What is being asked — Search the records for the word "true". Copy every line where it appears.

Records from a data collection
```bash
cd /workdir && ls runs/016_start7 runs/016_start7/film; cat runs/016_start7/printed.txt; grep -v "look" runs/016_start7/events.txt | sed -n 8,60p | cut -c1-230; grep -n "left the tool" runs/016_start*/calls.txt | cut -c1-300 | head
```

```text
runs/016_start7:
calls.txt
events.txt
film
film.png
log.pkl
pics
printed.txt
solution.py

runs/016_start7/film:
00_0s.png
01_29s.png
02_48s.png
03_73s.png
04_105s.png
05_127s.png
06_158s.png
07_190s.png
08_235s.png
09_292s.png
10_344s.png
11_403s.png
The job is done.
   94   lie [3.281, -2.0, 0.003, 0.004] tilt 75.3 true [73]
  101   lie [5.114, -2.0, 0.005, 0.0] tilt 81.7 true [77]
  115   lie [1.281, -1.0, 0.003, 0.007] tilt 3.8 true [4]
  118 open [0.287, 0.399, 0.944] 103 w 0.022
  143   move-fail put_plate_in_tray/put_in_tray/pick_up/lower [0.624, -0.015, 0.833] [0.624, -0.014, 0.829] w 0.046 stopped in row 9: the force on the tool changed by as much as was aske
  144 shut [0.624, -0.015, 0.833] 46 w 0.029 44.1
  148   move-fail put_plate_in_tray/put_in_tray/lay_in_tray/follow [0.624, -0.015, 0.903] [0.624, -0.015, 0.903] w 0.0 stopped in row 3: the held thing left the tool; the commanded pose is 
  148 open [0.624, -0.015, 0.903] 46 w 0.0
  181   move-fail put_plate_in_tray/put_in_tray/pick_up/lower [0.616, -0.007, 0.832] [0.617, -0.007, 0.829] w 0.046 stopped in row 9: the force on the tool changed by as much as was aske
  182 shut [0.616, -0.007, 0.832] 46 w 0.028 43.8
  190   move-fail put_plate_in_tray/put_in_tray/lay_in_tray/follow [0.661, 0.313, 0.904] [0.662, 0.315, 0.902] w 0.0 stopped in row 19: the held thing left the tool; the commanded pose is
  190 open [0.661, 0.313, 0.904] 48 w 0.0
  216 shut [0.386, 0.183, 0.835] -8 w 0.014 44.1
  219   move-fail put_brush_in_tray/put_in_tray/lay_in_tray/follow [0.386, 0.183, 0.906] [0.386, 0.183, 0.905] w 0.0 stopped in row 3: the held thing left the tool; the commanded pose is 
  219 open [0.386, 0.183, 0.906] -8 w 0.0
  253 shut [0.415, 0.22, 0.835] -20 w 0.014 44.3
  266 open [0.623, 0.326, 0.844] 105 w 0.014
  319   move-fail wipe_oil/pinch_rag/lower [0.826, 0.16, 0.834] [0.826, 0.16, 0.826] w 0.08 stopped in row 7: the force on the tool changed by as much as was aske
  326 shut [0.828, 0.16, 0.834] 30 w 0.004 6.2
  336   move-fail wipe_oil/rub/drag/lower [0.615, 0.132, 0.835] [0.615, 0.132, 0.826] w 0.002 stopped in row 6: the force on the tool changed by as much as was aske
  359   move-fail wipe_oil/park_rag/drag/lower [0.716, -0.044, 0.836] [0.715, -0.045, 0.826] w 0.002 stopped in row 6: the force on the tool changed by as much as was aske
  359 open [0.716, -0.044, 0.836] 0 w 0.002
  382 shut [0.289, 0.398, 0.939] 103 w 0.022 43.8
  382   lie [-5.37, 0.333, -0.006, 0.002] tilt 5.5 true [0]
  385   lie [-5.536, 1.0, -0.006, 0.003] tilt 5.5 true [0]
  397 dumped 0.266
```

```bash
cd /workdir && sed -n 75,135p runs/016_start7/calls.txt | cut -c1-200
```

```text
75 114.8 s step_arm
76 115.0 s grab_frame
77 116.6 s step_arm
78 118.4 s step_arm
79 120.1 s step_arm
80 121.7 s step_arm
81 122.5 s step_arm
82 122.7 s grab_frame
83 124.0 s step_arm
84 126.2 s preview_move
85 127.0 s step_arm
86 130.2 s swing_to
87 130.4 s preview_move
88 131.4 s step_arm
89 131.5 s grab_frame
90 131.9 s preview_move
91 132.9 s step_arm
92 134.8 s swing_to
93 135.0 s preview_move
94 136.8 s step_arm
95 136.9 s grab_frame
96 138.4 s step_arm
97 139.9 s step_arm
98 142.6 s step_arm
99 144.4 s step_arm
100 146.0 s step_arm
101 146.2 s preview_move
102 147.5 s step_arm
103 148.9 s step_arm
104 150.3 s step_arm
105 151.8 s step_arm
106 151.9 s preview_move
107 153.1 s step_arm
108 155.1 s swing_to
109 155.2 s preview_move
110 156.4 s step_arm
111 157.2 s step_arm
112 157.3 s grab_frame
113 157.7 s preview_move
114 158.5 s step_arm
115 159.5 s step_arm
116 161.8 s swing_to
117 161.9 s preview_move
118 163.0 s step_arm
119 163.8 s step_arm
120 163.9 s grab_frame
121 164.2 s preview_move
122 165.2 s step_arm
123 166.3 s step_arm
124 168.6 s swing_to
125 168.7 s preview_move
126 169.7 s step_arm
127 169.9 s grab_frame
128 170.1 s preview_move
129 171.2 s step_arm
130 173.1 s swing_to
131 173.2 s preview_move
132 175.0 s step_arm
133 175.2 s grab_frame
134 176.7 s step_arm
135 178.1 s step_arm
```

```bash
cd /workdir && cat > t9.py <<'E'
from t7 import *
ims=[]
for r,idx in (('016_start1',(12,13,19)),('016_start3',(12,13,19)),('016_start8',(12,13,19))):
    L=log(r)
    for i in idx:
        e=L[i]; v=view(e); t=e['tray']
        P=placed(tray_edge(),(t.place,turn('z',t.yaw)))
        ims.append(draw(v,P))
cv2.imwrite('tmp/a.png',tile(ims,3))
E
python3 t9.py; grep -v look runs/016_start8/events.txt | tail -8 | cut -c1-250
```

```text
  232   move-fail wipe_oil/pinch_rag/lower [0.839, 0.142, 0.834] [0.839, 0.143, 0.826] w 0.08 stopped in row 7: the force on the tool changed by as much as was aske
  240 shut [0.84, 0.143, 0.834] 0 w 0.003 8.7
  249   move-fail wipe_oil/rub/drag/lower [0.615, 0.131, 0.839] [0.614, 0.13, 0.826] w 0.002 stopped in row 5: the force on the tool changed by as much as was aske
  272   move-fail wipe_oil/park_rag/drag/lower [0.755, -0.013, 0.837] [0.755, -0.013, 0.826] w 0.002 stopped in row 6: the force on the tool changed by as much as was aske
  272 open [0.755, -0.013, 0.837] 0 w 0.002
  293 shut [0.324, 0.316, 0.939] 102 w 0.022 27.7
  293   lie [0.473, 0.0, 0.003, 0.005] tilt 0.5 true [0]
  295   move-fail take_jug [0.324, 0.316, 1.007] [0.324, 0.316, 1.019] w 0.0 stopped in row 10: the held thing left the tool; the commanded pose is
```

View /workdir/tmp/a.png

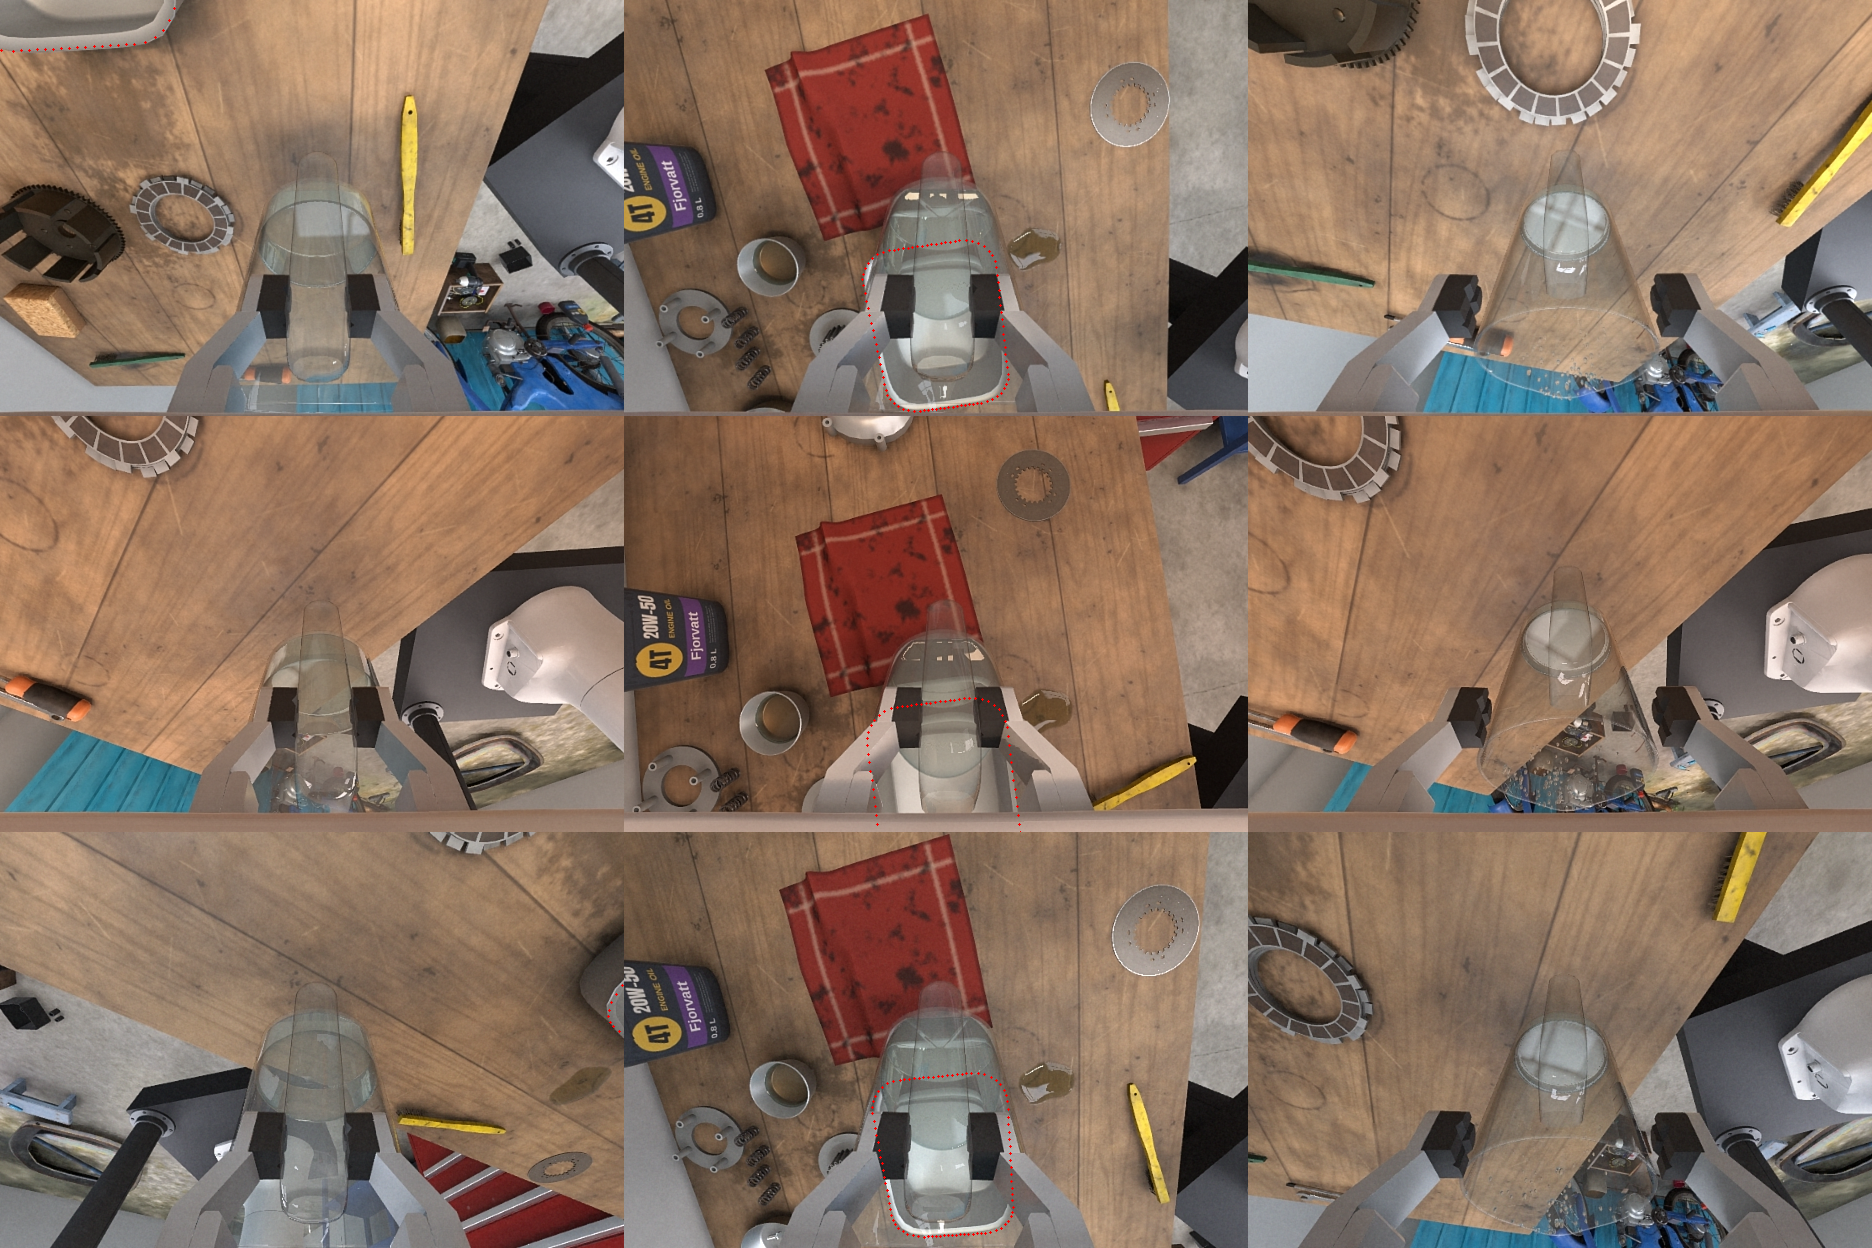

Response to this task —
   94   lie [3.281, -2.0, 0.003, 0.004] tilt 75.3 true [73]
  101   lie [5.114, -2.0, 0.005, 0.0] tilt 81.7 true [77]
  115   lie [1.281, -1.0, 0.003, 0.007] tilt 3.8 true [4]
  382   lie [-5.37, 0.333, -0.006, 0.002] tilt 5.5 true [0]
  385   lie [-5.536, 1.0, -0.006, 0.003] tilt 5.5 true [0]
  293   lie [0.473, 0.0, 0.003, 0.005] tilt 0.5 true [0]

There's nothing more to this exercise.